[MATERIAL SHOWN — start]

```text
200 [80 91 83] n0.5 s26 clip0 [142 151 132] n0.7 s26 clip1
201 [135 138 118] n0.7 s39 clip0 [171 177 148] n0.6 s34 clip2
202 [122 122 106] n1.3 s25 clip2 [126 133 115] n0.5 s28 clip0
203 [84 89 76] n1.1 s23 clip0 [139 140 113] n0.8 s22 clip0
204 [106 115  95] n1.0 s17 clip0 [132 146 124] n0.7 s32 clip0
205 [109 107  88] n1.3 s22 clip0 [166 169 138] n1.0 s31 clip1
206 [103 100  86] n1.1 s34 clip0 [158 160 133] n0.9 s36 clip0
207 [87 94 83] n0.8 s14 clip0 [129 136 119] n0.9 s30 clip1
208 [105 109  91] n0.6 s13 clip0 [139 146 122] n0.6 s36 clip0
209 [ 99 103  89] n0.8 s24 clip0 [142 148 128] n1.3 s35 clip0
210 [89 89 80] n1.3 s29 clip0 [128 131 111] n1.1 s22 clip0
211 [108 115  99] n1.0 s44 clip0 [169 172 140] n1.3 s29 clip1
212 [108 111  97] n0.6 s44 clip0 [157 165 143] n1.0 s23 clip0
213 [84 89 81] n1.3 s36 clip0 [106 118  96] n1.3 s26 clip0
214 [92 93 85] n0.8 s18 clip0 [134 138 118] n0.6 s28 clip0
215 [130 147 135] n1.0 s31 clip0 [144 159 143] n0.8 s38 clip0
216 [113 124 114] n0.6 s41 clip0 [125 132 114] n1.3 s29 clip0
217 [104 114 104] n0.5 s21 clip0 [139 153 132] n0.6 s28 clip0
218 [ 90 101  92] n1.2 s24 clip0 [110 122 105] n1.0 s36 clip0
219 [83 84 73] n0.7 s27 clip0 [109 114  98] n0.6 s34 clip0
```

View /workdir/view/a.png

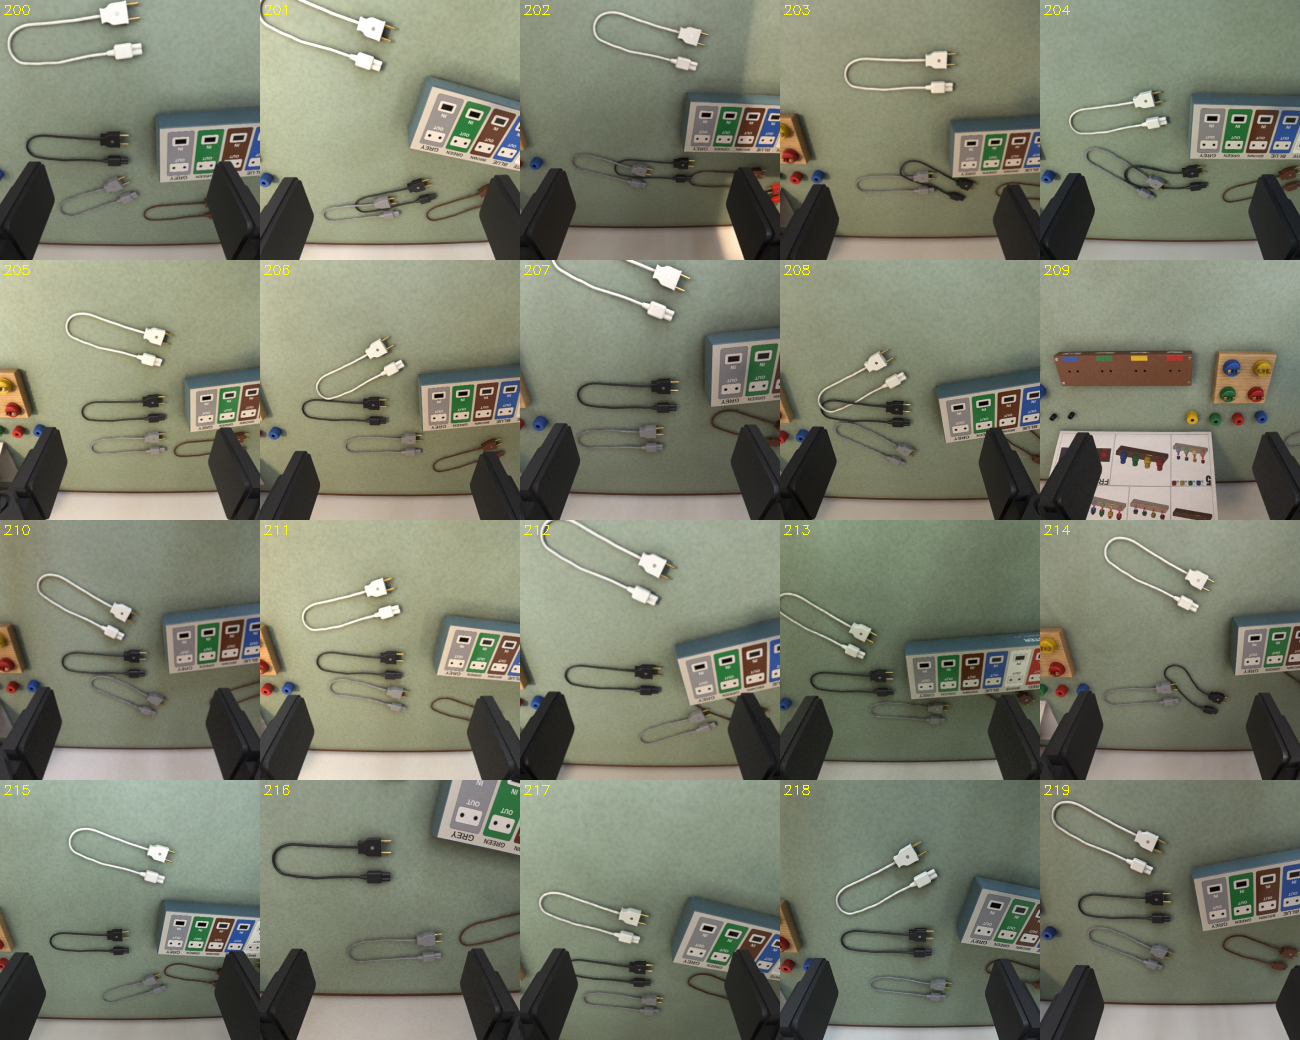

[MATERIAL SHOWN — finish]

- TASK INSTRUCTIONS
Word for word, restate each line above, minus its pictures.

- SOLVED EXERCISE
```text
200 [80 91 83] n0.5 s26 clip0 [142 151 132] n0.7 s26 clip1
201 [135 138 118] n0.7 s39 clip0 [171 177 148] n0.6 s34 clip2
202 [122 122 106] n1.3 s25 clip2 [126 133 115] n0.5 s28 clip0
203 [84 89 76] n1.1 s23 clip0 [139 140 113] n0.8 s22 clip0
204 [106 115  95] n1.0 s17 clip0 [132 146 124] n0.7 s32 clip0
205 [109 107  88] n1.3 s22 clip0 [166 169 138] n1.0 s31 clip1
206 [103 100  86] n1.1 s34 clip0 [158 160 133] n0.9 s36 clip0
207 [87 94 83] n0.8 s14 clip0 [129 136 119] n0.9 s30 clip1
208 [105 109  91] n0.6 s13 clip0 [139 146 122] n0.6 s36 clip0
209 [ 99 103  89] n0.8 s24 clip0 [142 148 128] n1.3 s35 clip0
210 [89 89 80] n1.3 s29 clip0 [128 131 111] n1.1 s22 clip0
211 [108 115  99] n1.0 s44 clip0 [169 172 140] n1.3 s29 clip1
212 [108 111  97] n0.6 s44 clip0 [157 165 143] n1.0 s23 clip0
213 [84 89 81] n1.3 s36 clip0 [106 118  96] n1.3 s26 clip0
214 [92 93 85] n0.8 s18 clip0 [134 138 118] n0.6 s28 clip0
215 [130 147 135] n1.0 s31 clip0 [144 159 143] n0.8 s38 clip0
216 [113 124 114] n0.6 s41 clip0 [125 132 114] n1.3 s29 clip0
217 [104 114 104] n0.5 s21 clip0 [139 153 132] n0.6 s28 clip0
218 [ 90 101  92] n1.2 s24 clip0 [110 122 105] n1.0 s36 clip0
219 [83 84 73] n0.7 s27 clip0 [109 114  98] n0.6 s34 clip0
```

View /workdir/view/a.png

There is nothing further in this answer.